The LiteSpeed Ingress Controller expands the very powerful LiteSpeed WebADC engine into the Kubernetes cluster space for load-balancing. Introducing new Gateway API power for LiteSpeed Ingress Controller.

The LiteSpeed documentation introduces the features available in the Gateway API. The Gateway API introduction focuses on the role-oriented nature of the new features and these are very useful. This blog will go further and show you some of the advanced features available using the Gateway API which were previously available but only as proprietary extensions.

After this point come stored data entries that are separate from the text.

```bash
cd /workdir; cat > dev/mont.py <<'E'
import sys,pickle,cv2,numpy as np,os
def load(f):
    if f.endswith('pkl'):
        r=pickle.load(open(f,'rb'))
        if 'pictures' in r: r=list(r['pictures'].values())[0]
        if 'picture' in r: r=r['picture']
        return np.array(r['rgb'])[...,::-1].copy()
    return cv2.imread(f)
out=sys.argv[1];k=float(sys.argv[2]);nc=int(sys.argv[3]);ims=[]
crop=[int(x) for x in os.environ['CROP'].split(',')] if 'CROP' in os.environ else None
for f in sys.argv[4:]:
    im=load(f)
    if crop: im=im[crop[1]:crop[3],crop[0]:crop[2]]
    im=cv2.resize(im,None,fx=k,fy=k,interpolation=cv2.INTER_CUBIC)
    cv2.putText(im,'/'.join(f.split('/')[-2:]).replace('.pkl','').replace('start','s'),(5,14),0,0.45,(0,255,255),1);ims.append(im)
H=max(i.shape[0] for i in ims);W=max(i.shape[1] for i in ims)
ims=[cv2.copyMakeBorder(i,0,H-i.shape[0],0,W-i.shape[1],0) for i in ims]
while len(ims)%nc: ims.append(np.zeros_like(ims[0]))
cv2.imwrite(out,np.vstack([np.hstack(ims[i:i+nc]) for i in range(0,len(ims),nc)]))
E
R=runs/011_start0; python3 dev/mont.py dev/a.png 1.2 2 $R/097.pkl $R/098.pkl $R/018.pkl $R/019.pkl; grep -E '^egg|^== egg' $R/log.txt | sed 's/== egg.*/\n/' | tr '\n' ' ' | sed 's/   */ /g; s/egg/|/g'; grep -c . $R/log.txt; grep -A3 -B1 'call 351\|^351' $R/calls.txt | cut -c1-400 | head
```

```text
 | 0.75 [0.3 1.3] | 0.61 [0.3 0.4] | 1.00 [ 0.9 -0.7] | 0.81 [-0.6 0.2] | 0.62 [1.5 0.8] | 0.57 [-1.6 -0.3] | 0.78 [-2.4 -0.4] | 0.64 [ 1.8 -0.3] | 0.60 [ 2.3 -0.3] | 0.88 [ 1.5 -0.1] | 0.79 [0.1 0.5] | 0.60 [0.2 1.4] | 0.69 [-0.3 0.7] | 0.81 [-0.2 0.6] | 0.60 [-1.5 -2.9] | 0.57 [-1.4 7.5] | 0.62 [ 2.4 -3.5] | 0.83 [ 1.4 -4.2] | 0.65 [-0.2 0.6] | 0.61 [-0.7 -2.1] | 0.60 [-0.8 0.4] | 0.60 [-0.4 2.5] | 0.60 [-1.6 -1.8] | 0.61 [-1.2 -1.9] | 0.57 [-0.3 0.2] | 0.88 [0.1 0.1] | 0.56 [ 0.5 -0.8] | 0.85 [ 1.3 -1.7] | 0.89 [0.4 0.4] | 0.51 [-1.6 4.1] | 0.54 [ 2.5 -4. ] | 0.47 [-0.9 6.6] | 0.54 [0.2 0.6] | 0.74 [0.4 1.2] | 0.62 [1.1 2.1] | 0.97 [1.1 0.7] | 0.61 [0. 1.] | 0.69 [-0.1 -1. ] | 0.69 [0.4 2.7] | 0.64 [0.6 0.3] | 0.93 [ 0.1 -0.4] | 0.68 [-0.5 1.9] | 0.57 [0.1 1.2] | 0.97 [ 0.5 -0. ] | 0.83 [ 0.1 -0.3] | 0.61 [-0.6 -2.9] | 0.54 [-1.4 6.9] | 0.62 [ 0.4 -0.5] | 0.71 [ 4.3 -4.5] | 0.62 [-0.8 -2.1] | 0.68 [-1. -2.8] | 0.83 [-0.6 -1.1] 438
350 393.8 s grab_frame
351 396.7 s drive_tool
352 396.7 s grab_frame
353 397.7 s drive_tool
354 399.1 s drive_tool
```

The Gateway API now standardizes some of the more complex needs many customers have in their Kubernetes environments. In particular red-blue and canary deployments. These features have been available using the LiteSpeed Ingress Controller for some time and this blog will show you a new way to implement them.

Red-Blue and Canary Deployments

As described in the Advanced Deployments section of the LiteSpeed documentation, when you have a new image of software and want to try it out on a subset of users. Say, give it to 10% of your user population and see if there are problems. This is typically described as a “canary deployment.” You might want to increase the percentage until most of the population is using it, and then pass over control completely to the new group.

Or you may want to set up the deployment, and swap it over knowing you can swap it back quickly. That’s a “red-blue deployment.”

Also supported by Gateway is 100% header-based routing for the safest of canary deployments.

Red-blue deployment

Red-Blue Deployment with Gateway via LiteSpeed

Our first example will be to modify the Gateway example described in our documentation for olsup-gw.sh and we’ll create a red-blue deployment where you can switch between the old and new software quickly and easily. The modifications we’ll make below can be applied to the running pods and will take effect when executed.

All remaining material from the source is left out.